Priolo never got a council seat, but his plea for free pianos and a Toronto songwriter’s district didn’t fall on deaf ears. Inspired in part by Priolo’s suggestion, councillor Joe Pantalone organized a Toronto song contest that drew some 500 entries and ended with the winner’s performance at the CNE.

But Priolo is less than enthused by the result.

“So there’s 500 songs about Toronto,” he said. “Can you name one?”

The trouble is, he said, all those songs, even the good ones, were booster pieces. But Priolo says the city songs people remember are ones like I Left My Heart in San Francisco.

To pick another star-crossed date in Priolo’s life, both his first and second moves in the Beach fell on April Fool’s.

First he rented a suite in one of the million-dollar homes on Nursewood Avenue. It was a world away from Berkley Street, or his old digs above Jilly’s Tavern.

“You wake up and you can see all the shoreline out to Scarborough, as if you were the first French explorer here,” he said.

And on the street, Priolo saw more people eating ice cream than he’d ever seen in his life, all thanks to Ed’s Real Scoop.

“I was addicted to it,” he said. “I had to go in just about every night.”

Besides songwriting and an occasional comedy sketch, Priolo likes to draw New Yorker-style cartoons to capture the Toronto he sees.

Image courtesy Carmin Priolo

A page from Carmin Priolo's sketchbook shows the poise of Beach yoga enthusiasts.

Ed’s has figured big in Priolo’s cartoons ever since he moved to Nursewood then up to his current home in a Woodbine seniors’ residence. Besides the ice cream, Priolo enjoys Ed’s motto: “Make ice cream, not war.”

“I don’t consider myself an artist,” he said, flipping through more cartoons that show yoga on the beach and a short history of the bikini.

“They’re just things so I can get through the day.”

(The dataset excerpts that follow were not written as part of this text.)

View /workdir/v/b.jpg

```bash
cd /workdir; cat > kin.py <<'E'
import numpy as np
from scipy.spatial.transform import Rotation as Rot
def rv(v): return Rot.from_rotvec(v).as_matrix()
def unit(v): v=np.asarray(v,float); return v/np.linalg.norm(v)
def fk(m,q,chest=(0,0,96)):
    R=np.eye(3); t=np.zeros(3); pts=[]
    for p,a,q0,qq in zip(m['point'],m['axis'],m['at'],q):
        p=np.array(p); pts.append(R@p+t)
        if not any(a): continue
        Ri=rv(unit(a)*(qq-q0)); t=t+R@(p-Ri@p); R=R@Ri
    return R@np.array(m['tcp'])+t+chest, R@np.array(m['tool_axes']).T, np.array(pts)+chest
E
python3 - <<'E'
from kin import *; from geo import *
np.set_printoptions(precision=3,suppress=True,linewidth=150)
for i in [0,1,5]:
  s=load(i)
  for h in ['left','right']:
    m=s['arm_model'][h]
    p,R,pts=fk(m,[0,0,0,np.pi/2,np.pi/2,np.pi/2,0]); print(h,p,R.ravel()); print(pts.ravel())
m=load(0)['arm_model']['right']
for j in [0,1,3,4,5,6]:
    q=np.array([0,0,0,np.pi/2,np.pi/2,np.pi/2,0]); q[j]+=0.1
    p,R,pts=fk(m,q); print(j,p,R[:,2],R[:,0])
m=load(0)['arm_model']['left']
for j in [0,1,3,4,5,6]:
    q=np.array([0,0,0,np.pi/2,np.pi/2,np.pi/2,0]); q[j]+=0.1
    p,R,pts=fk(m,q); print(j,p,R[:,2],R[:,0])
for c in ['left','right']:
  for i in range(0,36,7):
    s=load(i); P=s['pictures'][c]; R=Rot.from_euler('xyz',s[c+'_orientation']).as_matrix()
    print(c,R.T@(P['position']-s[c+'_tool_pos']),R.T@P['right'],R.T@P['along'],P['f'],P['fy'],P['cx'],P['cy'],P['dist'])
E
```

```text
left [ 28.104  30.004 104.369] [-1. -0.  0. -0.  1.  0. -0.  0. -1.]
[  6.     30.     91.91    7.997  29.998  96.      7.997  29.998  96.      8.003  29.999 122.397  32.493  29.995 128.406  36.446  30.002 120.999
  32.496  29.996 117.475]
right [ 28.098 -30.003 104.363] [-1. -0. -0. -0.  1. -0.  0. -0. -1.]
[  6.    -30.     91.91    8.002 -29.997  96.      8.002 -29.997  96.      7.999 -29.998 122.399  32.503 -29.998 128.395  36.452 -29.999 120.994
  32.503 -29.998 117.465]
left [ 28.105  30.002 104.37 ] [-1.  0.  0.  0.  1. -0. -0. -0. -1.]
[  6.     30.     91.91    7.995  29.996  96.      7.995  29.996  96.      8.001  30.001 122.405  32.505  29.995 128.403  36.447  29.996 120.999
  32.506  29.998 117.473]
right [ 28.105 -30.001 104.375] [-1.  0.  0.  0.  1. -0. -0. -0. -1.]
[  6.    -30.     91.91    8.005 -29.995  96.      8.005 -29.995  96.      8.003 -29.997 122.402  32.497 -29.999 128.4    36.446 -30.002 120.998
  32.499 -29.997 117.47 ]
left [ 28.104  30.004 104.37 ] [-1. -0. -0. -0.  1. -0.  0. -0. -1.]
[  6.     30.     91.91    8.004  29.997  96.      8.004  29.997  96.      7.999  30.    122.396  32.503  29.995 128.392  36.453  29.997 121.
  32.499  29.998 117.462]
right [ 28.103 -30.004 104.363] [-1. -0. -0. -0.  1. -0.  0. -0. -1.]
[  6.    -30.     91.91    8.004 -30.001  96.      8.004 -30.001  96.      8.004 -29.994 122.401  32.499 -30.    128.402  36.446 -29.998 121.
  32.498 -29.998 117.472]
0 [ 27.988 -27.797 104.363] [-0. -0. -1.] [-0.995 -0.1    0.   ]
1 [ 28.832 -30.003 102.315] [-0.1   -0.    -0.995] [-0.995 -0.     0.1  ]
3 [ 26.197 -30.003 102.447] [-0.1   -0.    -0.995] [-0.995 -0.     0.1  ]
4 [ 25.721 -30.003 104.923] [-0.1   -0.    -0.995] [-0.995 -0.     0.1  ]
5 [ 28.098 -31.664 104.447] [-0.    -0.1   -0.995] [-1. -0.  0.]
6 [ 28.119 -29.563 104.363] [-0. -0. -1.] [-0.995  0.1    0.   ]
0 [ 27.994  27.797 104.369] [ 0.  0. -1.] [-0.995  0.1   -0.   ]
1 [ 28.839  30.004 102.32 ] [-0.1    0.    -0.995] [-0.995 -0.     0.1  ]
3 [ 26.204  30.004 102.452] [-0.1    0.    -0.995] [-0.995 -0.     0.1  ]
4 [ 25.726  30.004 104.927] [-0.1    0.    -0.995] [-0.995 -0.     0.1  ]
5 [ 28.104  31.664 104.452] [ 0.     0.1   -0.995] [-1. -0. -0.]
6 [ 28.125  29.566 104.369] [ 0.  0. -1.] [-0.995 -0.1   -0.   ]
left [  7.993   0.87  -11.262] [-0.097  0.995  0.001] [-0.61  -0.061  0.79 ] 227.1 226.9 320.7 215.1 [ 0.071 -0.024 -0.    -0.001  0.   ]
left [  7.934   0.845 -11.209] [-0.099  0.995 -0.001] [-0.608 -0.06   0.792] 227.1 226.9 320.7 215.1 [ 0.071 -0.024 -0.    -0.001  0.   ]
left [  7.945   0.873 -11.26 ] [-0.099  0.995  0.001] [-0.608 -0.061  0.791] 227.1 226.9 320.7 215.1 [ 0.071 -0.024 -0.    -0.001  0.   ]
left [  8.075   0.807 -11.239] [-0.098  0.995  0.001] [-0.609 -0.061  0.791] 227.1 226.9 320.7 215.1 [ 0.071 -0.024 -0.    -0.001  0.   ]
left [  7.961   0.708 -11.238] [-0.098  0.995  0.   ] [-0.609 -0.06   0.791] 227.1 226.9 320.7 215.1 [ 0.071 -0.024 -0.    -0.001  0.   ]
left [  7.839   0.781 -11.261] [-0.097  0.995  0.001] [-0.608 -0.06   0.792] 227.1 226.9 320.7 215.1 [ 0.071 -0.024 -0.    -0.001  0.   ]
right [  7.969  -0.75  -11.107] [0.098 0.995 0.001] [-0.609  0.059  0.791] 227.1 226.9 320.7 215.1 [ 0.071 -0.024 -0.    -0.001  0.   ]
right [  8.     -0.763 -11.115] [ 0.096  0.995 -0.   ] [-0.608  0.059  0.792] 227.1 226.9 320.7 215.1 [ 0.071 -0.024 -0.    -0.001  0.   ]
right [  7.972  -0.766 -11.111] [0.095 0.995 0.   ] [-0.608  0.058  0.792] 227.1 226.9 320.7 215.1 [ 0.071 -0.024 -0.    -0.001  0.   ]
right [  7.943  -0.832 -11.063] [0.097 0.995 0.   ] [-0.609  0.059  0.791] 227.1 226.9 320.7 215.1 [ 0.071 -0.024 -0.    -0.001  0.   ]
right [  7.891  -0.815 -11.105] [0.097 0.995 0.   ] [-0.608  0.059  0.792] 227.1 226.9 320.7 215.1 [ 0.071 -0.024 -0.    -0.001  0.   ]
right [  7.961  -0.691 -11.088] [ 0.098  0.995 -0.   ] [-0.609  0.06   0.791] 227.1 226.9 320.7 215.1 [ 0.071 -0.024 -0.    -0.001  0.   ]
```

Priolo brought up a quote from Don Quixote. It was on the tip of his tongue, he said. Something about battling melancholy.

Here’s how Cervantes put it:

“The greatest madness a man can be guilty of in this life, is to let himself die outright, without being slain by any person whatever, or destroyed by any other weapon, than the hands of melancholy.”